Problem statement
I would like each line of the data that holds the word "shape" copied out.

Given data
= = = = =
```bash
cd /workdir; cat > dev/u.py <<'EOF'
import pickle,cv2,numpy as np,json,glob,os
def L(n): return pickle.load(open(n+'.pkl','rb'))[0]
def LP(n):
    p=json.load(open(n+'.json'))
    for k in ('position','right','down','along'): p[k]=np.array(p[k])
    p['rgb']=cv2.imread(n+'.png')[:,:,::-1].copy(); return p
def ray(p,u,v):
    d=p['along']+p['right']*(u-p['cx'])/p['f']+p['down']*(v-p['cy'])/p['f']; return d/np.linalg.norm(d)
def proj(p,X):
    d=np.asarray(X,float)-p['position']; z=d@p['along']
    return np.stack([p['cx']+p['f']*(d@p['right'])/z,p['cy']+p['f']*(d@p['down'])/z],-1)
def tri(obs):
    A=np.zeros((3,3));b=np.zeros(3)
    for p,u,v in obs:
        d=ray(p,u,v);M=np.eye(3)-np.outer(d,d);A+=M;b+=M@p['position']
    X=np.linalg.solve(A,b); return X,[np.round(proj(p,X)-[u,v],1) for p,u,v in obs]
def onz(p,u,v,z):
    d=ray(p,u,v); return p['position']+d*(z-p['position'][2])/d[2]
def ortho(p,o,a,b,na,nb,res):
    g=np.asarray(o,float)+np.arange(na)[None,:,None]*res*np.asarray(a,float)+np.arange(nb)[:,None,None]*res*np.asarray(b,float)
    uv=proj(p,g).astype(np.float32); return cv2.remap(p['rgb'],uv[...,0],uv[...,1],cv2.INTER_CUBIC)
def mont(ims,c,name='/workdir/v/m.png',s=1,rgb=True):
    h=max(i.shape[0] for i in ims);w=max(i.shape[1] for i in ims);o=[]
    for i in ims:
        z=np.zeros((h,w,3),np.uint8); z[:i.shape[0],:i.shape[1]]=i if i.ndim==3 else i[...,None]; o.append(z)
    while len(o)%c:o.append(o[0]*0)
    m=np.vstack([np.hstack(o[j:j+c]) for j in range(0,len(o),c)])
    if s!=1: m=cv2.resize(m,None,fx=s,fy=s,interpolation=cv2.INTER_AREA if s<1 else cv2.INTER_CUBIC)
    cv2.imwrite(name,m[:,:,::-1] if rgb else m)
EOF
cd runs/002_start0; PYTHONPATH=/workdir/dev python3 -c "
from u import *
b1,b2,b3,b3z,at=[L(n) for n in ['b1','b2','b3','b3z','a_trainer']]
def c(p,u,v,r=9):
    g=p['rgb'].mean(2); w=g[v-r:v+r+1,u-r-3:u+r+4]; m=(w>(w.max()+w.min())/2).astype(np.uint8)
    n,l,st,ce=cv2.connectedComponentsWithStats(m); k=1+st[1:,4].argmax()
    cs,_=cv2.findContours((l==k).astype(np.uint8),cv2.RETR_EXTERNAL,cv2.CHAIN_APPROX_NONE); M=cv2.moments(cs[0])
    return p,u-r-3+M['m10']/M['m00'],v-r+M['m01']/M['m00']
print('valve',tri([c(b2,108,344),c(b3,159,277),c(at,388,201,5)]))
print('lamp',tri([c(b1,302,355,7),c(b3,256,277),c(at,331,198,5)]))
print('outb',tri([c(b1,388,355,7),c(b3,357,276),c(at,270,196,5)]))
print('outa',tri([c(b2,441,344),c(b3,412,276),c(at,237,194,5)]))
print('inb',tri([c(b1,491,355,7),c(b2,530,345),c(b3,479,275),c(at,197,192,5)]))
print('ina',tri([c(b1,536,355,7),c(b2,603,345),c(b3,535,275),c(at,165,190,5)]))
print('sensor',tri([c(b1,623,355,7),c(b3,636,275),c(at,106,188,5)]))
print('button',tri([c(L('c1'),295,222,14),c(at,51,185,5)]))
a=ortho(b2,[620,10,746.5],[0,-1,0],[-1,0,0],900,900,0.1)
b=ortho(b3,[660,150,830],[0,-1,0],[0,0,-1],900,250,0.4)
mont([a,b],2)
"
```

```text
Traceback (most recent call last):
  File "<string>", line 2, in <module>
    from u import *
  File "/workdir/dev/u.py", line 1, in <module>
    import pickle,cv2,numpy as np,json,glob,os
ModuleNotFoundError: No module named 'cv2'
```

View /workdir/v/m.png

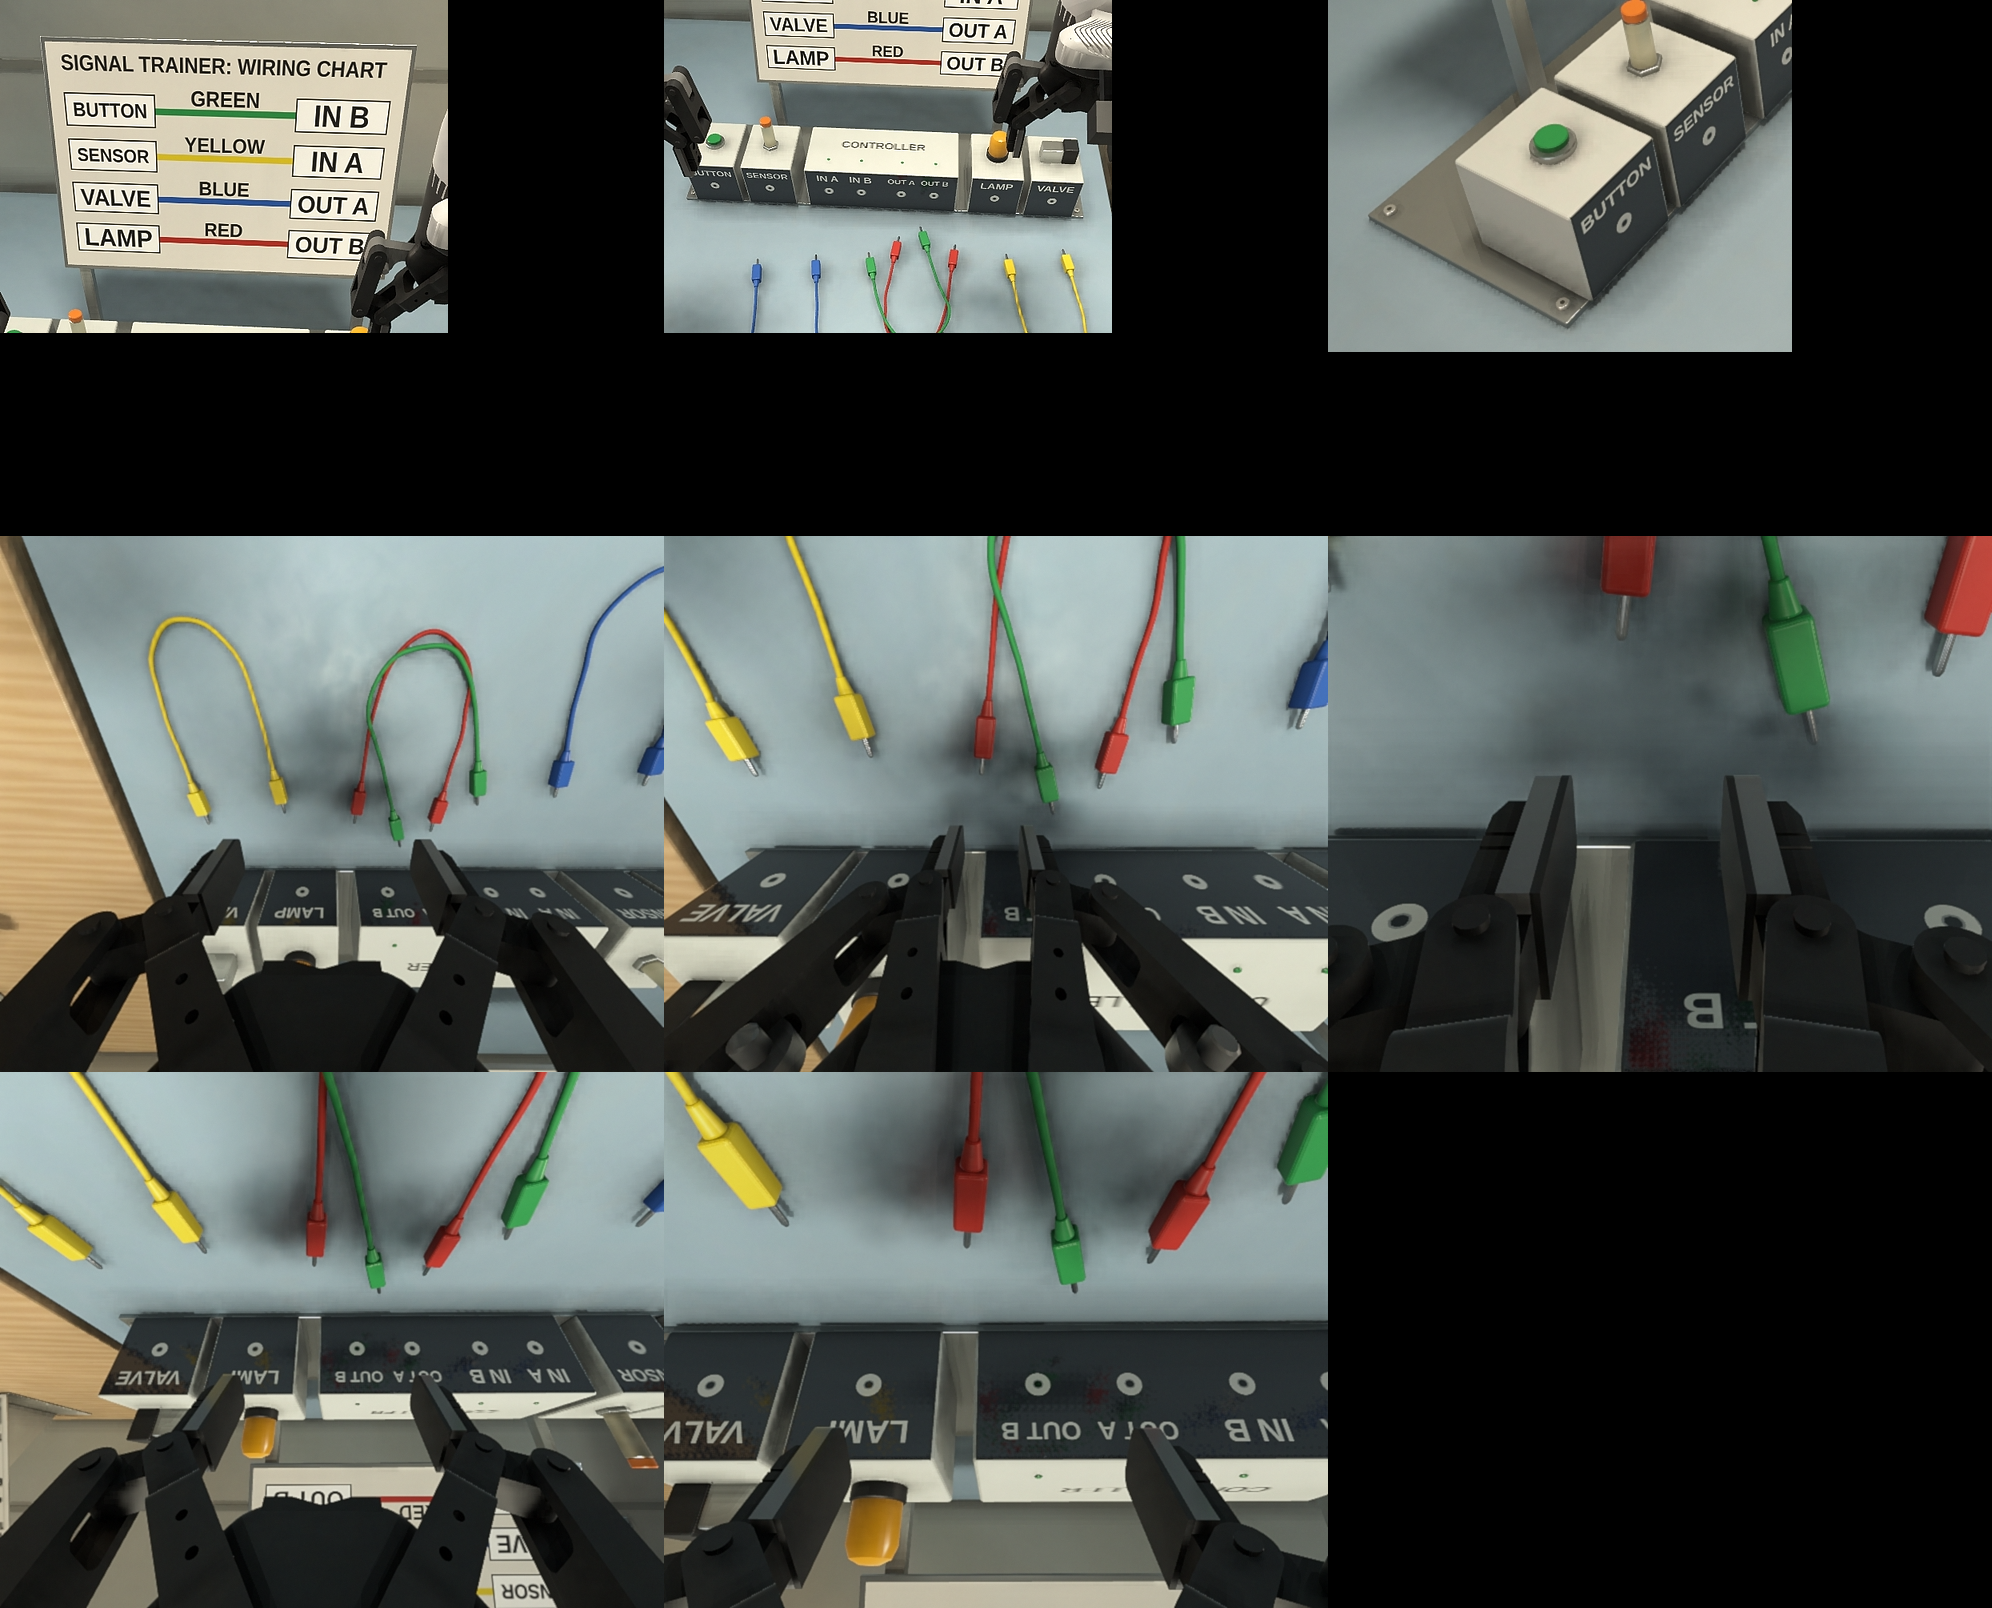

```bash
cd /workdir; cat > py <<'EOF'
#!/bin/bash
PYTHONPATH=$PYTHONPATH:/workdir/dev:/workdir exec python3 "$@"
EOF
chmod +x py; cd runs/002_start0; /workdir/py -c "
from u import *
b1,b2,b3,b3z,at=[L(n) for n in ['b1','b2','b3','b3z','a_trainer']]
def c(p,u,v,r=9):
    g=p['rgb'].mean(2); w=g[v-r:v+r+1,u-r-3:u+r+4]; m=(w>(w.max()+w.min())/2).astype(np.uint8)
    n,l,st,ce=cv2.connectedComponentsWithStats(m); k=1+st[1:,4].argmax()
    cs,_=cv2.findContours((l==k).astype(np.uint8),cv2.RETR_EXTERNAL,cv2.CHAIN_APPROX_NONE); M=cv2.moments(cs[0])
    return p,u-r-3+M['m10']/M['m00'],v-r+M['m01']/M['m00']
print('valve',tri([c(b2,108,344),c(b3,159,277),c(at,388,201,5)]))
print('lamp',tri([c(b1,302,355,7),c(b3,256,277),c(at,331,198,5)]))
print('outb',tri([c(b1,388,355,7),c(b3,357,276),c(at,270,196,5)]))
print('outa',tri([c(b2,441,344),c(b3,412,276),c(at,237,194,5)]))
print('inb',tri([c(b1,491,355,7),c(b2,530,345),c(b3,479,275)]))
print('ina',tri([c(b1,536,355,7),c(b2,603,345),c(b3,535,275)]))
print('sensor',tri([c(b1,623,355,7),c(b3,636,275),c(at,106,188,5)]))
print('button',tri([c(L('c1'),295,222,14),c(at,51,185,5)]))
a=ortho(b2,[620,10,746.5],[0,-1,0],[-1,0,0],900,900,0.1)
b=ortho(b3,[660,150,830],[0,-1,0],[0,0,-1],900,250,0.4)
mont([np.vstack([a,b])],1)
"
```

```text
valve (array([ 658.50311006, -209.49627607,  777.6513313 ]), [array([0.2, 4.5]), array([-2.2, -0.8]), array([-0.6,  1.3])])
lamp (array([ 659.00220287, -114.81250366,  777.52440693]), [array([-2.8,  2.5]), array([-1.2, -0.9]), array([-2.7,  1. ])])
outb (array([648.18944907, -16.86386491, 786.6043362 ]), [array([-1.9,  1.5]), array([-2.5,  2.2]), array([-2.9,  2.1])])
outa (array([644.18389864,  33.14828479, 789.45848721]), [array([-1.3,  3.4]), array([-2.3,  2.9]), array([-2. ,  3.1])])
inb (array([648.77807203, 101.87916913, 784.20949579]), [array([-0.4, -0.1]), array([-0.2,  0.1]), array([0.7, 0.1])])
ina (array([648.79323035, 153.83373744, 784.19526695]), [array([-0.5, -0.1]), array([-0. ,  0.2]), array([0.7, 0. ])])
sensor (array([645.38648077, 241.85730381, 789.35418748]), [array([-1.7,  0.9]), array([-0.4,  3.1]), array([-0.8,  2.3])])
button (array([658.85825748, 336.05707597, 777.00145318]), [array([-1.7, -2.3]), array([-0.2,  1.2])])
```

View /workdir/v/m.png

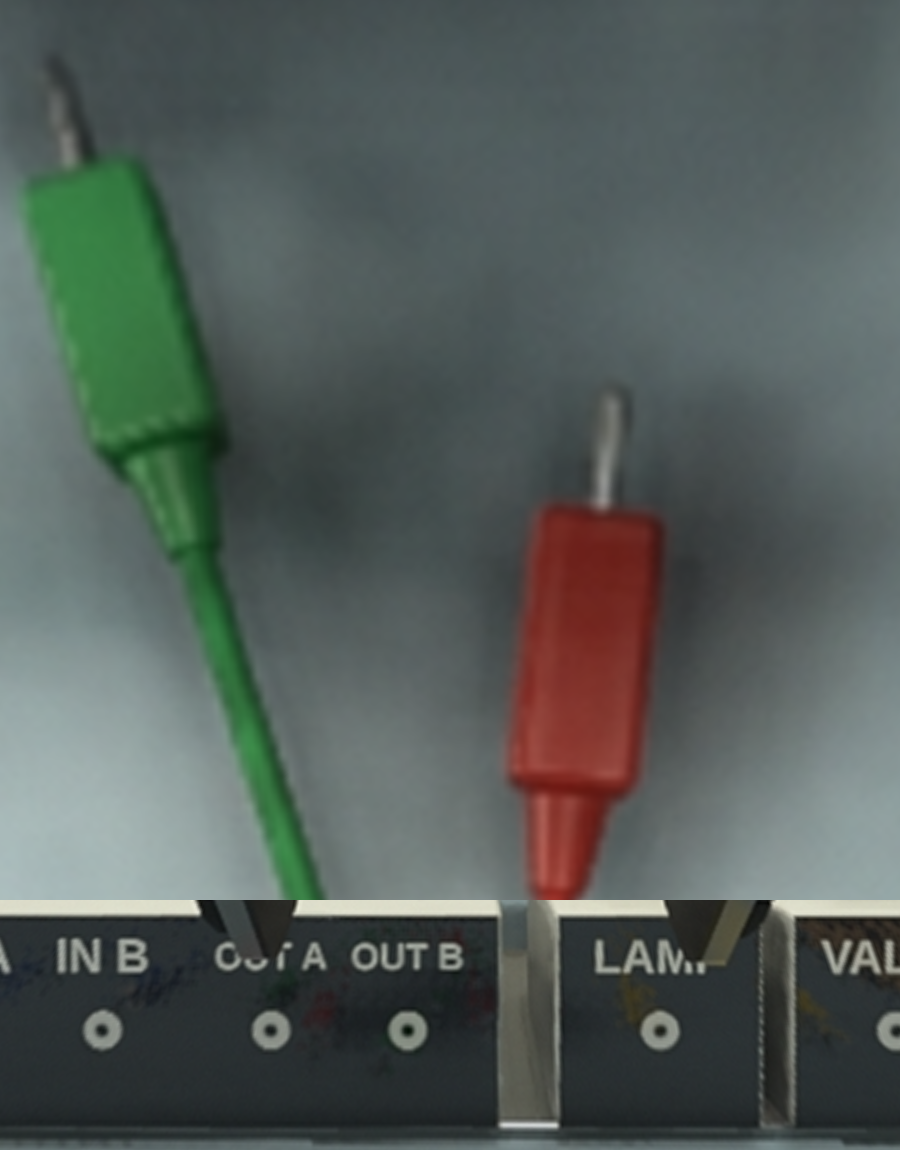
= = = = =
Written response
    h=max(i.shape[0] for i in ims);w=max(i.shape[1] for i in ims);o=[]
        z=np.zeros((h,w,3),np.uint8); z[:i.shape[0],:i.shape[1]]=i if i.ndim==3 else i[...,None]; o.append(z)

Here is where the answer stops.